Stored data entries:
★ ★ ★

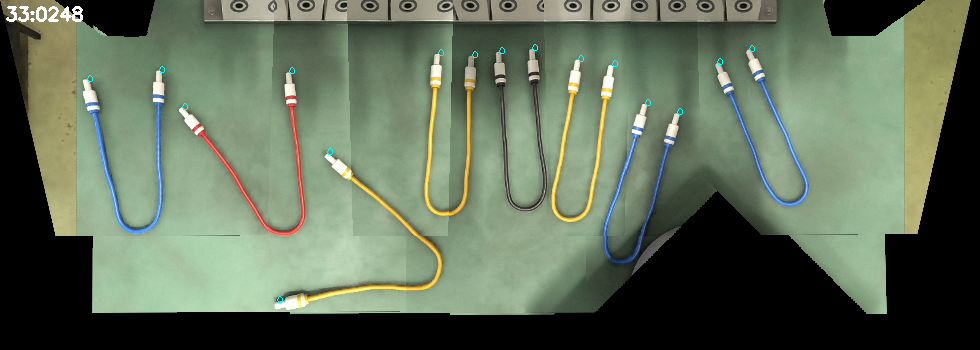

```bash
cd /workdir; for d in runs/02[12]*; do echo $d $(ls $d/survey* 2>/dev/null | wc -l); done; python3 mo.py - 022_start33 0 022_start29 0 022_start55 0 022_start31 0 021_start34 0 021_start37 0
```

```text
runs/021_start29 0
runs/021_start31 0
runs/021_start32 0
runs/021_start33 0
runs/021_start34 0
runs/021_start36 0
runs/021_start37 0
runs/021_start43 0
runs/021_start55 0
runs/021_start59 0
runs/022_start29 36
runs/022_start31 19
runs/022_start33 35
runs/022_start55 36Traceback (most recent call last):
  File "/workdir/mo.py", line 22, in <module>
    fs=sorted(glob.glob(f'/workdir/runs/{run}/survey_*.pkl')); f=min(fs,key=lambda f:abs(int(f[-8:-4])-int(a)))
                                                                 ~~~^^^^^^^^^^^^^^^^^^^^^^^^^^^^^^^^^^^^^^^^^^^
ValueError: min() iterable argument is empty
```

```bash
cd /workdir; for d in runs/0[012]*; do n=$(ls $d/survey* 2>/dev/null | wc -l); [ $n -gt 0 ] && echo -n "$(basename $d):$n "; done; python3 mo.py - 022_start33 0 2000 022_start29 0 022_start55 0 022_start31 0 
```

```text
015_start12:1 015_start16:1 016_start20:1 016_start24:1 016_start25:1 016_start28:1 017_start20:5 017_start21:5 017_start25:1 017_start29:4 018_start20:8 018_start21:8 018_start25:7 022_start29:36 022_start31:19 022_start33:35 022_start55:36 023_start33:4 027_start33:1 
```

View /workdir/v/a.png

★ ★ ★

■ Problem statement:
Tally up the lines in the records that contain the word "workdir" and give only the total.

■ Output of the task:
5